Each of the Testbed Learning Communities were given the opportunity to decide how best to collaborate to raise skills levels and link learning across their community. These included: -

In Easington the creation of a family learning group which put on activities for parents including Share, a numeracy course. There was a dramatic fall to zero in the number of anti-social behaviour incidents involving parents and children - whose parents took part in the Share course - achieved a grade higher than predicted in SATs.

In Haringey the number of learners taking part in ICT and employability courses at the Selby Centre - a base for community organisations, social enterprises and businesses, many of them catering for refugees and asylum seekers – has tripled to 1,500 a day. It also provides work for over 450 people.

In Tower Hamlets significant numbers of people of all ages and backgrounds are visiting the Ideas Store in Crisp Street, taking part in courses, using computers and borrowing books and CDs. On average there are 1,200 users a day with 1,800 on Saturdays – double the number visiting the old library.

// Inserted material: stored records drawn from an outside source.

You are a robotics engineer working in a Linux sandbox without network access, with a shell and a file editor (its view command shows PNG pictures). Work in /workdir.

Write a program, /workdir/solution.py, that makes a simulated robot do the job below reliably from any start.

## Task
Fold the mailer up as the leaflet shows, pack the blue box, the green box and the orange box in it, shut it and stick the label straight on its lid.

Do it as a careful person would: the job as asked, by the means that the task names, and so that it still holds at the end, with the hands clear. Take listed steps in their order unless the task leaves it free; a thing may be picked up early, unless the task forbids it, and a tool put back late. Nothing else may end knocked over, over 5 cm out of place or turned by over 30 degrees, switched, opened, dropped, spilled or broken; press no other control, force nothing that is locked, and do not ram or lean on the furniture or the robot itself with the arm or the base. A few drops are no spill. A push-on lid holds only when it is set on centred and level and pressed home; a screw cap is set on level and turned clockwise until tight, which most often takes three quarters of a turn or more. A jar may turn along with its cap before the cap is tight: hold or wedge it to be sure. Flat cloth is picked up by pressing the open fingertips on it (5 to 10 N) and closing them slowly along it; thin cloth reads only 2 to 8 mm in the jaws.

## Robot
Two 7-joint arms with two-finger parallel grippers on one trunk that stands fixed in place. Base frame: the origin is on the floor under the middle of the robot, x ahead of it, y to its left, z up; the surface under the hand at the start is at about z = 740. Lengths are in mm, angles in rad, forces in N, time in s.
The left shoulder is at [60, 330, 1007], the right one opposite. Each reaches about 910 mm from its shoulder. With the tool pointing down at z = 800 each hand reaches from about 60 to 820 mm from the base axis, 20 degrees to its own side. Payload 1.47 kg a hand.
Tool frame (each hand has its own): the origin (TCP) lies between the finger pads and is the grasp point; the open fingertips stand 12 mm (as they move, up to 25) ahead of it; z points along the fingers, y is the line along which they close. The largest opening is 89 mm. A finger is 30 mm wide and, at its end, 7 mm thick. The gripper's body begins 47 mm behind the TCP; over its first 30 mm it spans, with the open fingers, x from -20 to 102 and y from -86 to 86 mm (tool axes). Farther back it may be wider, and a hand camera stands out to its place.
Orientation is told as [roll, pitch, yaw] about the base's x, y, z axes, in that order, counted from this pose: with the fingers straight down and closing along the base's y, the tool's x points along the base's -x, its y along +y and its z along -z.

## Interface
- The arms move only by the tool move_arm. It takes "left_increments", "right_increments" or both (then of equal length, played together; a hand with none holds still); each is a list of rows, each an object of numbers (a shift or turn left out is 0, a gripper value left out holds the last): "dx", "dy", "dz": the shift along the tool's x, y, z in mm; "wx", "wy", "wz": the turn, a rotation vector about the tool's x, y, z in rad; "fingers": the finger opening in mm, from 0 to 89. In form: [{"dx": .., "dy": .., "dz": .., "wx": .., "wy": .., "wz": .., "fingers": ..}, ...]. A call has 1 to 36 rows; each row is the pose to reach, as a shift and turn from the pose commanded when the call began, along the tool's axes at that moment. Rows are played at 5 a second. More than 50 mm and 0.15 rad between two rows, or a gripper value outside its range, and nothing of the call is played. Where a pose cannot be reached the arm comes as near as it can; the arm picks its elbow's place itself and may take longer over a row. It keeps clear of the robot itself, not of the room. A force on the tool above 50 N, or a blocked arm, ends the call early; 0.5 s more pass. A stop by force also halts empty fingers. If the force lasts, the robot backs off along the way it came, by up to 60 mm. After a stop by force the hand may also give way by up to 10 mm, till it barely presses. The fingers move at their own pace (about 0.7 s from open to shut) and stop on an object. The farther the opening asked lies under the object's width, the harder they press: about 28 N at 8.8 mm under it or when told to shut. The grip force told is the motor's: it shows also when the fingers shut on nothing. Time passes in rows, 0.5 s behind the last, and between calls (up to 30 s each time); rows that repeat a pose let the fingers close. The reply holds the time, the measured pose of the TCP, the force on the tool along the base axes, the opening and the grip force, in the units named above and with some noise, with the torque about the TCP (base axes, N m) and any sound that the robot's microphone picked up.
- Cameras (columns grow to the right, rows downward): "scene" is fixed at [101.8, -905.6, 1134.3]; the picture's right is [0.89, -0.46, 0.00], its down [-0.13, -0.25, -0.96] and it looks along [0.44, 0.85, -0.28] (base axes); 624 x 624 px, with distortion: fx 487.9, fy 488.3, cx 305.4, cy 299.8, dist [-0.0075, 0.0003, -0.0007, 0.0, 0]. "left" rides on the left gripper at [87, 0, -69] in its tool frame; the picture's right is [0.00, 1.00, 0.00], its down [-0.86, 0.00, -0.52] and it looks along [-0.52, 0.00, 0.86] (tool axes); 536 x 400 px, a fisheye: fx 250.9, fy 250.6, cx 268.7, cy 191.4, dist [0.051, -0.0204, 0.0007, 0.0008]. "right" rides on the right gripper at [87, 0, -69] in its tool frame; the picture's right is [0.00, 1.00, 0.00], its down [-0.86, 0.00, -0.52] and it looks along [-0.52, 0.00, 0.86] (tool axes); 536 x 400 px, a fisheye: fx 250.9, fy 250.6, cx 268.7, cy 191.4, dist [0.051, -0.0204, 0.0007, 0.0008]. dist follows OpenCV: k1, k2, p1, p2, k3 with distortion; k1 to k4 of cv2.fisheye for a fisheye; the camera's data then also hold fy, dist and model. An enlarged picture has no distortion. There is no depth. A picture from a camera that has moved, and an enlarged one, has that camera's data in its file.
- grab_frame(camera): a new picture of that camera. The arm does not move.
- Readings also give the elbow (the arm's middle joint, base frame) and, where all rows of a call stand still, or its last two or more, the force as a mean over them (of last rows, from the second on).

Phil Hope MP, Minister for Skills, who will deliver the keynote address at the Conference, said:

“Learning Communities have a vital role to play in tackling low adult aspirations and skills in areas which may have suffered decades of intergenerational deprivation. Complementing the work of their mainstream services they can help develop a community's skills base and contribute to meeting their region’s skills needs.”

He continued, "The Testbeds are carving out for themselves a vital role offering new models of local delivery, linking learning and skills activity with the wider cross government agenda on regeneration including health, housing and crime. The Barnsley testbed, for example, shows how all providers can be encouraged to come together to make better use of existing resources and improve progression pathways for adult learners."

Sue Meyer, NIACE Director for Policy and Programmes, said:

“We believe that it will be impossible for policymakers to ignore the messages from the Testbed Learning Communities about how to deliver sustainable partnerships that can really attract the hard to reach. We do need to learn from this set of initiatives and their success at involving and invigorating their communities.”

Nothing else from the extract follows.